My husband had another court date on Friday. At certain points since the last time we drove up to Gilpin County, it felt like this would be it. That his lawyer would have finished negotiations with the DA and both sides would be presenting the resolution. But most of the time, I know better than to put any hope for resolution within the legal system. I knew nothing would happen and nothing did. Another extension. Again. March 16th. Normal until then, or at least our new normal.
I am learning to put very little faith in the maybes about how everything will resolve from a legal standpoint. Every time I get a glimmer of hope it is blown away. I cannot leave room to dream for a positive outcome. It will be what it will be. I cannot control the outcome and I cannot control the process. I am just riding shotgun.
I had a few red flags pop up over the last couple of days and finally brought them to the attention of my husband yesterday afternoon, after court. I think I let them surface beyond small thoughts into a conversation partially because I was frustrated by another continuation. A realization that his addiction is not going away. Ever.
My husband is not allowed to be on the Internet at all while he is on probation. We have signed into his accounts together for necessities and we keep a log. Initially I password protected my computer but I have gotten lax about shutting it down every single night to restrict his access. I will now leave notes and recipes for dinner saved to the desktop in Word format for him to access before I get home from the office. On Wednesday, I realized an article I had open on Chrome had been scrolled down a bit to reflect the midpoint of the article rather than the top. I mentioned it at the time and he said “yeah I scrolled through that article.” Still no big deal. Then over the course of a few days I realized I had to reinitiate signing in to several of the pages I visit all the time. My stomach churned. Really it just boils down to a game of my doubt and his reassurance.

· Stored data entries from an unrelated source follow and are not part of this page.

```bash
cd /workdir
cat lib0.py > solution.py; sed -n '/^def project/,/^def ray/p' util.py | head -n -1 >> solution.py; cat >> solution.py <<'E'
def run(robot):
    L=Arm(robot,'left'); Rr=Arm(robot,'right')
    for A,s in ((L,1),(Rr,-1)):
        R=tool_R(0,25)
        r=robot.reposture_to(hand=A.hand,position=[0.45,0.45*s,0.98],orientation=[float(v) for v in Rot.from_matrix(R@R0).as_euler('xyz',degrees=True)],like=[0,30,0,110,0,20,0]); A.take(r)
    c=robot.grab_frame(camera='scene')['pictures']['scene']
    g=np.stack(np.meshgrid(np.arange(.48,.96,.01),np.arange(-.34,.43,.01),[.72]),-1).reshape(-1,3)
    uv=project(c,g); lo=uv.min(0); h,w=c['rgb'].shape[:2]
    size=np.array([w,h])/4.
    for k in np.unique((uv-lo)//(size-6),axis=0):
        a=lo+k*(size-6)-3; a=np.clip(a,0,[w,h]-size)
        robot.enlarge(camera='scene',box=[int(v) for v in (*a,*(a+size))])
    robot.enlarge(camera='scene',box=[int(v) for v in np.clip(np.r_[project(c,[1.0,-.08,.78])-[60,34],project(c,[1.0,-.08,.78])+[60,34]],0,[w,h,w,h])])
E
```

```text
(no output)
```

Standing outside of the courthouse yesterday his mom mentioned their meeting with his lawyer. Until that moment, waiting in the wind for the two of them to smoke their cigarettes and reflect on another court date that ended just like the last, I was under the presumption he went to see his lawyer alone. I have offered, several times, to go with him. For support and for my own reassurance that I get the full picture as its presented. So that I can understand the consequences and the chances. Tiny glimpses into my future that seem like wide open black space 99% of the time. I was hurt. I was hurt that I was not included and hurt that he didn’t mention it. What is he hiding? What does he not want me to know?
His days off work consist of working on himself. Working the program. Doing the homework required for his therapy. I took the rest of the day after court and worked from home. It seemed like a rare opportunity to share time at the kitchen table, me crunching numbers and him working his program. I came straight home and got an early start while he grabbed lunch with his mom. When he got to the house, he cuddled with the dog on the couch and fell asleep. For the entire afternoon. What is his therapy time commitment really like? How does he spend his days off work?
I am also assured that he takes care of our dog on days that his schedule allows. He is providing a bit of company, the window for exercise that our dog deserves. Friday the day floated by without his mention of taking the dog for a walk or out to the park.I asked a couple of times but it was “after this or let me just do this.” Ultimately I took him out while my husband slept. I was bitter, contemplating why exactly I had decided to take the rest of the day and spend it at home. What was my intention?
Tiny moments. Small things. A representation of things I have always brushed off. I cannot let myself continue down that path. I am not listening to myself. And yet I am still here. Allowing those things to happen. Just watching as they do.